It took us a year to buy a house in Glen Ridge (we shopped in Glen ridge and Montclair). Those two towns for whatever reason are typically priced super lower to create bidding wars. It’s been like that for a very long time, however over the past 4 years it’s gotten more extreme. We saw 20 houses, bid on four, and eventually landed one. The bids for houses in good condition ranged from 10-25% over the artificially low asking price. It’s best and final, so if you don’t have the highest bid you have to move on....going through this process from Cali sounds near impossible unless you rent or get some type of month to month Airbnb.

That kind of leaves you with South Orange as having a quick train and traditional buying process.

My door to door from glen ridge with a sub 40 min train is still 70-75 min door to door. After accounting for time to get to the station, the morning train typically pulls in 5 minutes late, getting on lines in Penn to exit the platform, and a short 2 stop subway to midtown west. The commute to Brooklyn will likely be 90 minutes even if you live in a town with the shortest midtown commute possible (35-40 morning train). PS I’ve also heard the south orange morning trains typically pull in about 5 minutes late on average. And be prepared for a 2 hour commute maybe once a month due to some BS issue with NJTransit. The rumors are true, it is not the most reliable. There are occasional delays that are not weather related, such as lack of engineers not showing up to the job, etc. just warning you of the negatives. This is largely why top tier towns in NJ are at a discount to the top tier towns in Westchester.

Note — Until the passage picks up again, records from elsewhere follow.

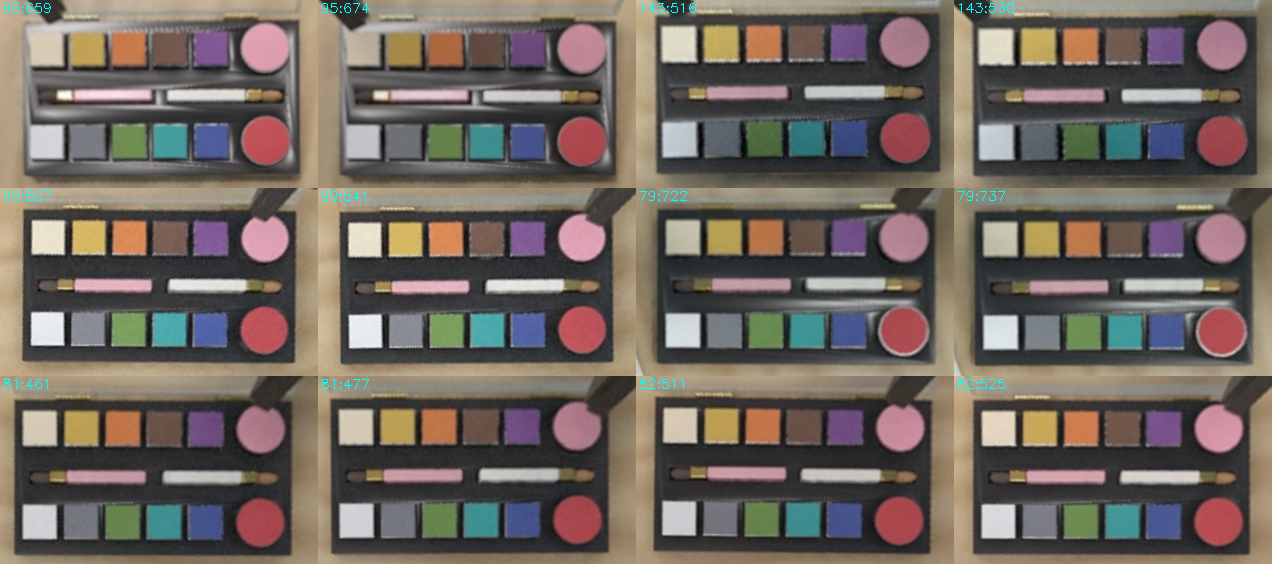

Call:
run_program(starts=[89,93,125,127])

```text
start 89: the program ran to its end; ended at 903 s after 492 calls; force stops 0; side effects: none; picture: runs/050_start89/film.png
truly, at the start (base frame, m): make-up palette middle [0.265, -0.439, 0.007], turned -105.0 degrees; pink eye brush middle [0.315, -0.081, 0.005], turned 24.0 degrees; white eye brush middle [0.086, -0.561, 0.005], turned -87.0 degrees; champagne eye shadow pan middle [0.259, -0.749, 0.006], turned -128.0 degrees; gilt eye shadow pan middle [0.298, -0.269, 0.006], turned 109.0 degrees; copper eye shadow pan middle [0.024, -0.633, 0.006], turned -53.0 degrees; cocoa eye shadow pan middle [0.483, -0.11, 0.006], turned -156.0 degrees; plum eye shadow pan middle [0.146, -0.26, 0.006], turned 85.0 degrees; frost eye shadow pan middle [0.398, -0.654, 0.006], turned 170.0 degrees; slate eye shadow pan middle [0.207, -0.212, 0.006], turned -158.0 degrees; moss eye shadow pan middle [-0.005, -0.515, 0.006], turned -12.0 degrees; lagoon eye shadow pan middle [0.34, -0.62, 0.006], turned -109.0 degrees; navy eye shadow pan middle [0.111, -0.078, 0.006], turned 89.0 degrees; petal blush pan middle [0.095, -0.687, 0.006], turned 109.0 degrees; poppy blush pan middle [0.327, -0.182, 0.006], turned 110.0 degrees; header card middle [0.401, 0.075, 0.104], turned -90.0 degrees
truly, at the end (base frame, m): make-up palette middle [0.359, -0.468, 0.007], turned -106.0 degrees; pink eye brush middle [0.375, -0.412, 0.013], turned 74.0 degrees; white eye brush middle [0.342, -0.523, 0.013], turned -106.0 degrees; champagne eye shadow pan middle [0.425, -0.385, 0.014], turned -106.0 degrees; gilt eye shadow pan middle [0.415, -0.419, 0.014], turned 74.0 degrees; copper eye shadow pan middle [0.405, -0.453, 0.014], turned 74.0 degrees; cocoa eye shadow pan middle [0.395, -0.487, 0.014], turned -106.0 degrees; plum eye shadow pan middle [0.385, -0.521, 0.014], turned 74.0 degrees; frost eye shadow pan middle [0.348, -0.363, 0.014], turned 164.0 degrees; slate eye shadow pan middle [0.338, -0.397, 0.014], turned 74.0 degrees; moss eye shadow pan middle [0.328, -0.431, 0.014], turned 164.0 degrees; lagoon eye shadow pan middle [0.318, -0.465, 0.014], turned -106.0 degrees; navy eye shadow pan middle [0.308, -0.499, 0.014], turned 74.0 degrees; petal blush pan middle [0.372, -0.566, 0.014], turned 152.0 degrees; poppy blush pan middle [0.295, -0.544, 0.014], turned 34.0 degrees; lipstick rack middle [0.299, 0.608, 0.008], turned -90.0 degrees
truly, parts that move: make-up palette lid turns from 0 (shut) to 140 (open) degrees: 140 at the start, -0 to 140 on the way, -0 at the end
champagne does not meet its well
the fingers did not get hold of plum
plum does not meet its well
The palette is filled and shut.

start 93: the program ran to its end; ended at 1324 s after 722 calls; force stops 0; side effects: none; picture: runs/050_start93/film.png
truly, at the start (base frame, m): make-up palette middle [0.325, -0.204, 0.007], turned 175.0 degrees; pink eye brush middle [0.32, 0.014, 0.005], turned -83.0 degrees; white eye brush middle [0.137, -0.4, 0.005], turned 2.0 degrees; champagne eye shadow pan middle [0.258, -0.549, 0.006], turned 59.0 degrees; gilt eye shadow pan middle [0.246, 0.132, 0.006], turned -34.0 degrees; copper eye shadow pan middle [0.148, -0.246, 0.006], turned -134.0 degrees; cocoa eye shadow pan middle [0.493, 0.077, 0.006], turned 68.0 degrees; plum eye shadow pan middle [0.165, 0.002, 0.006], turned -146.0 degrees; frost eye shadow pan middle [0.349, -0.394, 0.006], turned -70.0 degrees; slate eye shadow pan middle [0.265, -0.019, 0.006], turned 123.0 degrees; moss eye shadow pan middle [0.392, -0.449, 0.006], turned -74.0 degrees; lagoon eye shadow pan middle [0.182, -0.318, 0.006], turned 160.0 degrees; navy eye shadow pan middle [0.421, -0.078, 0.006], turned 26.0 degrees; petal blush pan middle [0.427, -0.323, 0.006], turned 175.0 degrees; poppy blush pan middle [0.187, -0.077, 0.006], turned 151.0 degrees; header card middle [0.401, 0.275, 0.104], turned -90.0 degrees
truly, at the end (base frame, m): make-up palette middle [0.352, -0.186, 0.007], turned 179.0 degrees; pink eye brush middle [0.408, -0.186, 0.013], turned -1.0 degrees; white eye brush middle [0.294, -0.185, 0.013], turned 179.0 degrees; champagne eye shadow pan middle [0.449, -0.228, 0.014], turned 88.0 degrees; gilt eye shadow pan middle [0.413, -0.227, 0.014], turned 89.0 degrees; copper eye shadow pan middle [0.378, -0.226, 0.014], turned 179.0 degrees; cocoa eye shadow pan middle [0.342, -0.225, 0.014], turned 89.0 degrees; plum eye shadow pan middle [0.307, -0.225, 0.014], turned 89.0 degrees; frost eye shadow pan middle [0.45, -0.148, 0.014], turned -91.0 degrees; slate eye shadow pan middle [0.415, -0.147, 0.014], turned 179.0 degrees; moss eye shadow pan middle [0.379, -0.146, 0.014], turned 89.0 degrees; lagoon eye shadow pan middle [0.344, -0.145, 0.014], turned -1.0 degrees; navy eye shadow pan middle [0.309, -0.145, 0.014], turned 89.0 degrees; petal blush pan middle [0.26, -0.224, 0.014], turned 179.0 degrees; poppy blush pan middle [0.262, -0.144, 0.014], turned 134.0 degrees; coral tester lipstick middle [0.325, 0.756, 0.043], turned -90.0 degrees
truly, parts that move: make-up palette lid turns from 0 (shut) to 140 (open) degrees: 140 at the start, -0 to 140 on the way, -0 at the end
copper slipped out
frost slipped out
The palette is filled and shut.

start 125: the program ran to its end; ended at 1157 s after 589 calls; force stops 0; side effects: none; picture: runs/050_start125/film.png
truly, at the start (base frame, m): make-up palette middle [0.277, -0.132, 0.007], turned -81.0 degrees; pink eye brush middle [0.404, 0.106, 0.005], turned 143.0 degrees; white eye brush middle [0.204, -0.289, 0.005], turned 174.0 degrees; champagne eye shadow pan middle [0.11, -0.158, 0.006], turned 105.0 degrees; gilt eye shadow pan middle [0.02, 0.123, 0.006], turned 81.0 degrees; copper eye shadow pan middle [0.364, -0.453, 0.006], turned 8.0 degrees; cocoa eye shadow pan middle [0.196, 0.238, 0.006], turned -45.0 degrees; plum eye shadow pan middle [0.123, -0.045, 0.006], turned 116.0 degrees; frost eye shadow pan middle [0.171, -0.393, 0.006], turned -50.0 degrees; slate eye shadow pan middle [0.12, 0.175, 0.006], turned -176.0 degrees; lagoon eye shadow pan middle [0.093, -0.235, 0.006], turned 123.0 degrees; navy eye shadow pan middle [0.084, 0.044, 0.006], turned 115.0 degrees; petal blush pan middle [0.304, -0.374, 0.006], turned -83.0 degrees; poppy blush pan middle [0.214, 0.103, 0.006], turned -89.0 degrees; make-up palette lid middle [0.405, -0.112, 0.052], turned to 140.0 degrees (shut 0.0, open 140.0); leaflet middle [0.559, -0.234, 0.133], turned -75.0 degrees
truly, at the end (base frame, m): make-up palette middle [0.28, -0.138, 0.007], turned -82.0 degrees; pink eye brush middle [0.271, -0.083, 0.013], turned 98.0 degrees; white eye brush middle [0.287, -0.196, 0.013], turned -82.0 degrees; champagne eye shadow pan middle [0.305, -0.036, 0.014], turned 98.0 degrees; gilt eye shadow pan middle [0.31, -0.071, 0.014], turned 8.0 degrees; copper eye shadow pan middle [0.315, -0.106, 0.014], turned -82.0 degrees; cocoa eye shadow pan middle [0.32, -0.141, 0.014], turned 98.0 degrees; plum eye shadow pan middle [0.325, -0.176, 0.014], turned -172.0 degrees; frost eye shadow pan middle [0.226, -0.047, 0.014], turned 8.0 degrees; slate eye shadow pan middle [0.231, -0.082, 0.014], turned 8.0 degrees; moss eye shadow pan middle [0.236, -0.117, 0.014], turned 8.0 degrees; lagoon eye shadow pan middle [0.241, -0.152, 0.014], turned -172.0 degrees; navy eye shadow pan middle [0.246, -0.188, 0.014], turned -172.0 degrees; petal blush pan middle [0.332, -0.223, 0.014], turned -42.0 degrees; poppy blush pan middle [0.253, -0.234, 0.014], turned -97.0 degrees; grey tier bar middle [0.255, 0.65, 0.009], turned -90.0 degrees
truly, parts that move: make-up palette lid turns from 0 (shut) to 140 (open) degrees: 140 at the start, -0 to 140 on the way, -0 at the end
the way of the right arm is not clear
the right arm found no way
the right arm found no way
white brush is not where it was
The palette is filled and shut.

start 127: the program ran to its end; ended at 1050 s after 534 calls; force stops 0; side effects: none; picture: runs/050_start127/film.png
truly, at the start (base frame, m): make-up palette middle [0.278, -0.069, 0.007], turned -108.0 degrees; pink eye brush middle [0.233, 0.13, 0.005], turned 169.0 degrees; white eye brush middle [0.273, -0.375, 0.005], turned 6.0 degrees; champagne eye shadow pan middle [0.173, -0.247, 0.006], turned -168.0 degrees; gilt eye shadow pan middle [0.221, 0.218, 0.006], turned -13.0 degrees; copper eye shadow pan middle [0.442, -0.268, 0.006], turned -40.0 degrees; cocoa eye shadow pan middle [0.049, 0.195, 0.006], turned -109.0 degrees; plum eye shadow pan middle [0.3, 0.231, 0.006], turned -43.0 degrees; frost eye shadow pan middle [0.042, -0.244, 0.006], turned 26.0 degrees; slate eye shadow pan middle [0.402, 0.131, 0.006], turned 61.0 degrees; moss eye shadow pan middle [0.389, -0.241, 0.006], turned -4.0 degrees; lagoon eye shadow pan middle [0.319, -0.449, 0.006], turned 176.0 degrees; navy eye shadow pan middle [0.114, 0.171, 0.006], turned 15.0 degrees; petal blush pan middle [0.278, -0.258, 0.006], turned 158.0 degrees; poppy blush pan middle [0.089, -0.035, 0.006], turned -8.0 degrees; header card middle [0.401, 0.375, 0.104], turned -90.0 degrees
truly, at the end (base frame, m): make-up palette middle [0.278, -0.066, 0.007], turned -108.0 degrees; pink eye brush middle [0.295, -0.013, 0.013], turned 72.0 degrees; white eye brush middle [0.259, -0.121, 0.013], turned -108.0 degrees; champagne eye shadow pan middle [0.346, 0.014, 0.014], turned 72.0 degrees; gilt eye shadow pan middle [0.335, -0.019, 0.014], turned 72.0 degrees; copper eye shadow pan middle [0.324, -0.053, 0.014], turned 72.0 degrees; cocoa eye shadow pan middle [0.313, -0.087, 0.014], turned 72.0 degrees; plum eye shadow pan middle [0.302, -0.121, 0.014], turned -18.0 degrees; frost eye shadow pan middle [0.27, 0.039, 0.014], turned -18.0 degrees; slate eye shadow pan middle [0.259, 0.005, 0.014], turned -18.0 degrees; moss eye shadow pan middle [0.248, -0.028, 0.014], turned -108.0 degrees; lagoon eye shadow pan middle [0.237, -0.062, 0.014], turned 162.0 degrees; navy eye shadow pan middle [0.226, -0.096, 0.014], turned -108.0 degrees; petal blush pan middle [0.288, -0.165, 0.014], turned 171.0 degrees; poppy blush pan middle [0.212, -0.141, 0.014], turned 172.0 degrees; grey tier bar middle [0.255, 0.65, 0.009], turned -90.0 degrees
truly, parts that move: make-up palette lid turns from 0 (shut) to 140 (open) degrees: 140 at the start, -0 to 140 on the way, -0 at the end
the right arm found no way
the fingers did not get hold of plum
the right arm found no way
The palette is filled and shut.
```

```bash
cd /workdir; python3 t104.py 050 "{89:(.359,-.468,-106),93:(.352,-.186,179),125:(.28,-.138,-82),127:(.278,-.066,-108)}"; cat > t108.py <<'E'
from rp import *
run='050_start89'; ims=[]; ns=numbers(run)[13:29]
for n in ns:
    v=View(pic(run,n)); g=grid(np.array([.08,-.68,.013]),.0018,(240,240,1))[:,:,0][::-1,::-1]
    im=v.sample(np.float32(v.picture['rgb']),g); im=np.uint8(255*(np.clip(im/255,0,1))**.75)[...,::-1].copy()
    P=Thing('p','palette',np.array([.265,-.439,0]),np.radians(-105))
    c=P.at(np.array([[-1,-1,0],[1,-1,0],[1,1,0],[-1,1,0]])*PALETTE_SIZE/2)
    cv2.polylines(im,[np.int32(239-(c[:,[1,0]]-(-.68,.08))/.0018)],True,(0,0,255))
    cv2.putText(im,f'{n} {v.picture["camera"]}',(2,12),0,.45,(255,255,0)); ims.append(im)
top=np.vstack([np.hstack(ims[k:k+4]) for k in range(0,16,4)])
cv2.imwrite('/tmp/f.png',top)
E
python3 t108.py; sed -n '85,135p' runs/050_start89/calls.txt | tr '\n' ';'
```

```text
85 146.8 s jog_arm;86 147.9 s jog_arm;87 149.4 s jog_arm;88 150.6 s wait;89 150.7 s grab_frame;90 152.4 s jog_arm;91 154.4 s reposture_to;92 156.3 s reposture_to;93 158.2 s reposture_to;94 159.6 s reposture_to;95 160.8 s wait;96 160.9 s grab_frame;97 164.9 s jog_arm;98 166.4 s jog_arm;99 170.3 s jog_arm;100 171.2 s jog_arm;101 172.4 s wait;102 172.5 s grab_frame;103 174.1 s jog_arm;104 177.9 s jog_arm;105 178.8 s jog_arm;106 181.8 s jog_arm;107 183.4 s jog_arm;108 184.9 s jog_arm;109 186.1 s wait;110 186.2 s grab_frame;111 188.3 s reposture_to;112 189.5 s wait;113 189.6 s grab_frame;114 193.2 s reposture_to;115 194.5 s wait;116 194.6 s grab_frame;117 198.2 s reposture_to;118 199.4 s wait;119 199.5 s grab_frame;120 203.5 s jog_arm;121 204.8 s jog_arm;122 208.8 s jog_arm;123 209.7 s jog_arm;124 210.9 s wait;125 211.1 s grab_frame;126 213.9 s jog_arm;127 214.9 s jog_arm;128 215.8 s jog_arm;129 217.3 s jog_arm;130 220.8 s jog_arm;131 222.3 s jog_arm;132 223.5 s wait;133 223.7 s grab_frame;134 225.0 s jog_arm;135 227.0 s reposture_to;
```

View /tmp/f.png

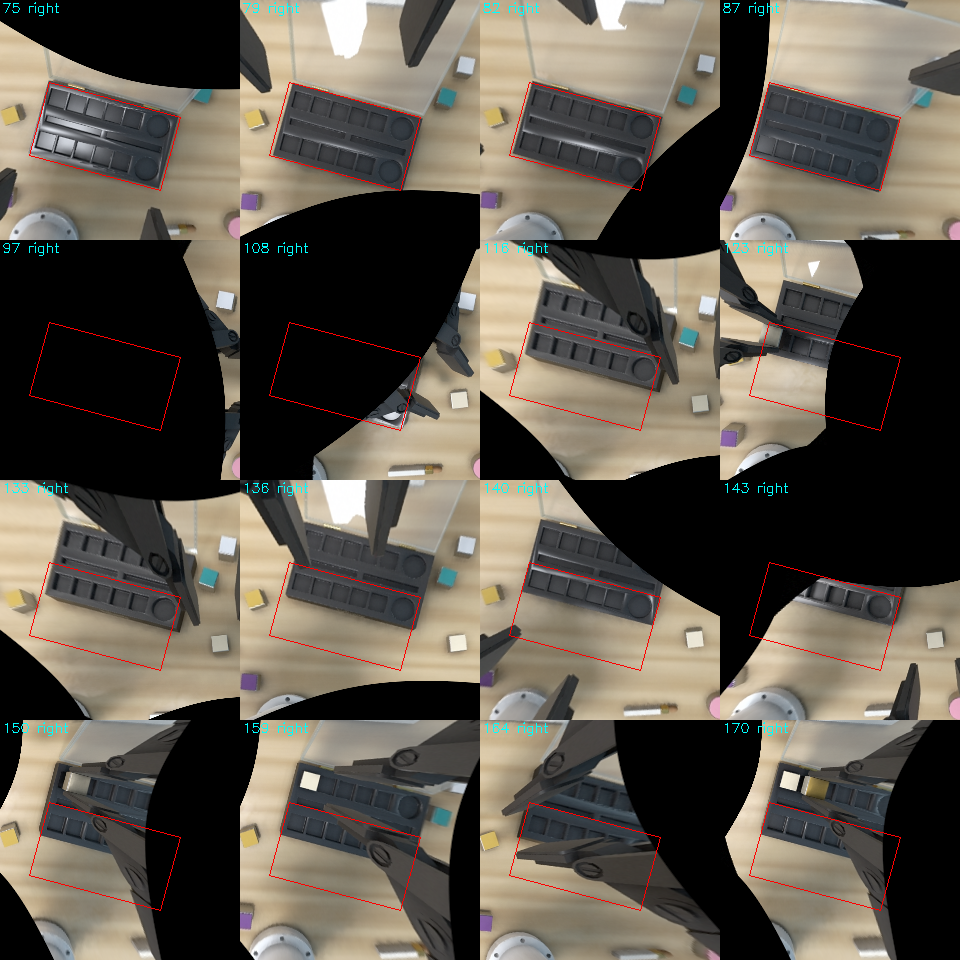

Lastly, you need to compare EFFECTIVE tax rates (milllage rate X assessed value to market) between the towns. They vary. Montclair, Glen ridge, South orange are the highest. Say 3% x 85% = 2.7% effective. So 27k on average for a 1mm house. Most top tier towns are usually balanced out between home prices and tax rates. The market has pretty much dictated this. . So a house in Summit has lower taxes but is a few 100k more, and if you do the math the monthly costs between mortgage and taxes are somewhat similar. So adjust your budget accordingly depending on the town/taxes. Say you are prepared to have a 6k monthly budget, the splits between mortgage/tax would be more tax heavy in Montclair than say summit. It basicallly a wash, but the longer you live there, 20, 25, 30 years with rising taxes that house in Montclair would cost more than the house in summit. Conversely, the shorter you live there, the house in Montclair would cost less. For lower tax towns like summit you are effectively paying a premium on the actual house that is more or less dictated by lesser taxes during an average hold of say 7-10 years. The market has pretty much dictated that by saying the savings on lesser tax for 7-10 years means I could spend X more on a house in summit than Montclair. While it’s a wash, it’s really a wash on a 7-10 year average hold. So if you stay in Montclair for way longer, it will cost you more than summit. And lastly, know that one negative of a high tax town is that you likely would never want to retire into it. 27k prop tax today (which are my taxes in Glen Ridge on a house we purchased for exactly 1mm) may be pushing 45k+ by the time my kids get through the schools. I would never retire into my house unless I had some major financial windfall. If I ponied up more $$ to get a house in summit with lower taxes I’d have a better chance of retiring into it. Same math applies to say Greenwich where houses are twice as much and taxes are a third. The more you front load the housing cost for a low tax town, the longer you could live there.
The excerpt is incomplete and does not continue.